Our study has provided a new finding alongside the growing evidence that confirms the role of the cannabinoidergic system in the regulation of astrocytes-mediated neuronal circuits homeostasis maintaining, and metabolic support (Covelo A et al., 2021; Iannotti FA et al., 2016; Navarrete M and Araque AJN, 2010). Two lines of data supporting this, first, CB1 receptors expressed in the astrocytic membrane are potential modulators of neurotransmitter reuptake mechanisms by affecting both neurotransmitters and gliotransmitters release (Djeungoue-Petga MA and Hebert‐Chatelain EJB, 2017; Kovács A et al., 2017; Martinez Ramirez CE et al., 2022).
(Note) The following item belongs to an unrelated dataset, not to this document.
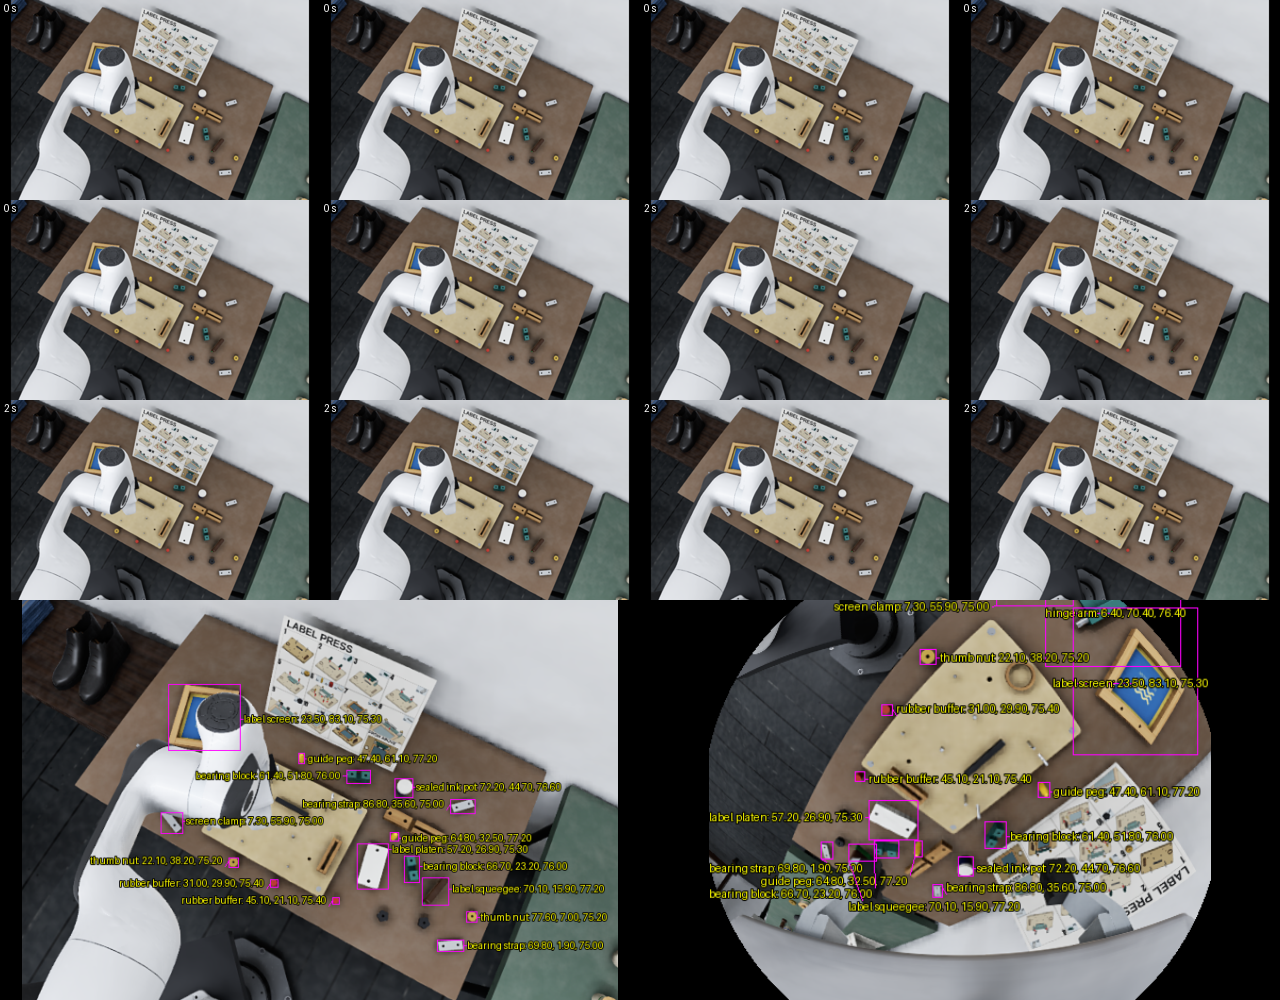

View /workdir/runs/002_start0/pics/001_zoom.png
Secondly, CB1 receptors expressed in the mitochondrial membrane of astrocytes have a noticeable effect on mitochondrial performance by decreasing ROS release (Achicallende Urcaregui S, 2021; Robledo‐Menendez A et al., 2022). Hence, that opens up novel strategies for exploring interventional therapy for neurodegenerative disorders through modulating astrocytes functions.
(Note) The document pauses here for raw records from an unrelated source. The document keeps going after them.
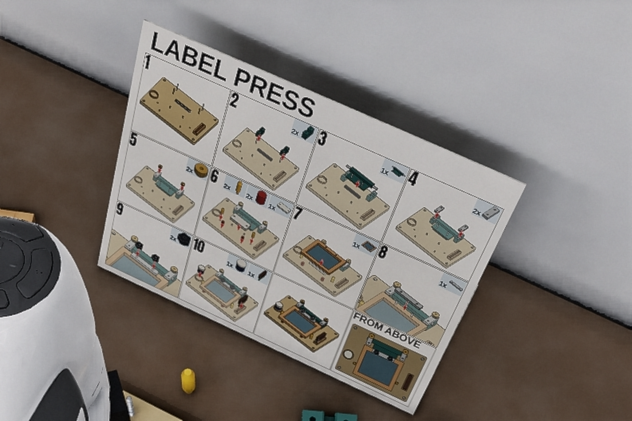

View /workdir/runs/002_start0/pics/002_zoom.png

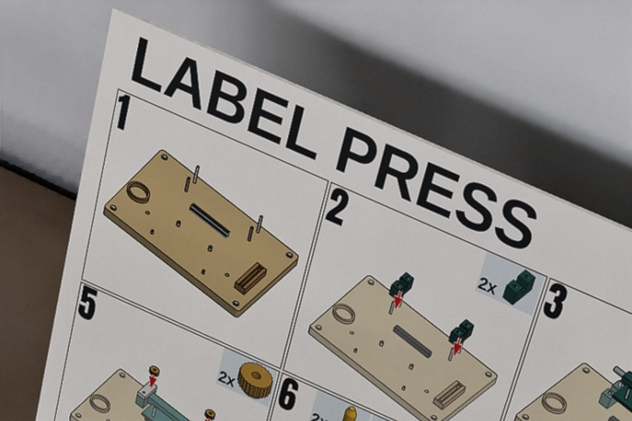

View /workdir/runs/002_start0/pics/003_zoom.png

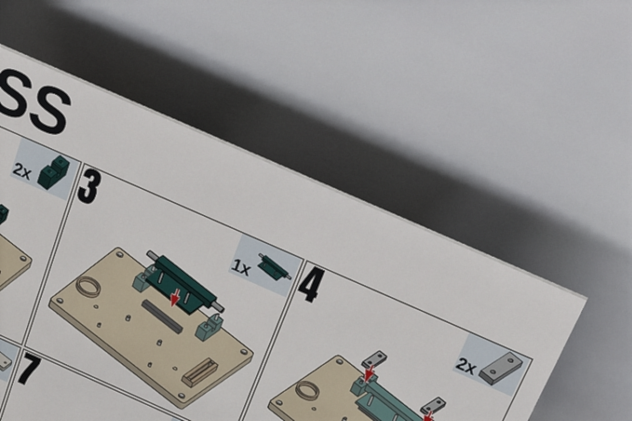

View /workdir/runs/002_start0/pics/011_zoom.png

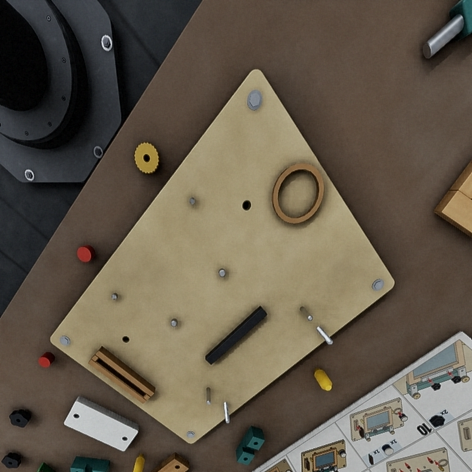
Among limitations of our study, is that we don’t explore yet the underlining mechanism. Thus, a study on CB1 knockout mice by using a transgenic model is needed to confirm our hypotheses and greatly extend our knowledge of the molecular mechanisms underlying CBD effects much beyond what has been determined from the CB1 receptor-blocked model by SR141716A. In the current study, CBD effects were evaluated on metabolic and inflammatory parameters in LPS-stimulated primary astrocytes. Therefore, our findings highlight that LPS induced pro-inflammatory cytokines release is mediated by CB1, and this is the crucial point of our study. In this respect, we will conduct a future study to perform more specific experiments related to astrocytic inflammatory response to show how endocannabinoid system could regulate this response.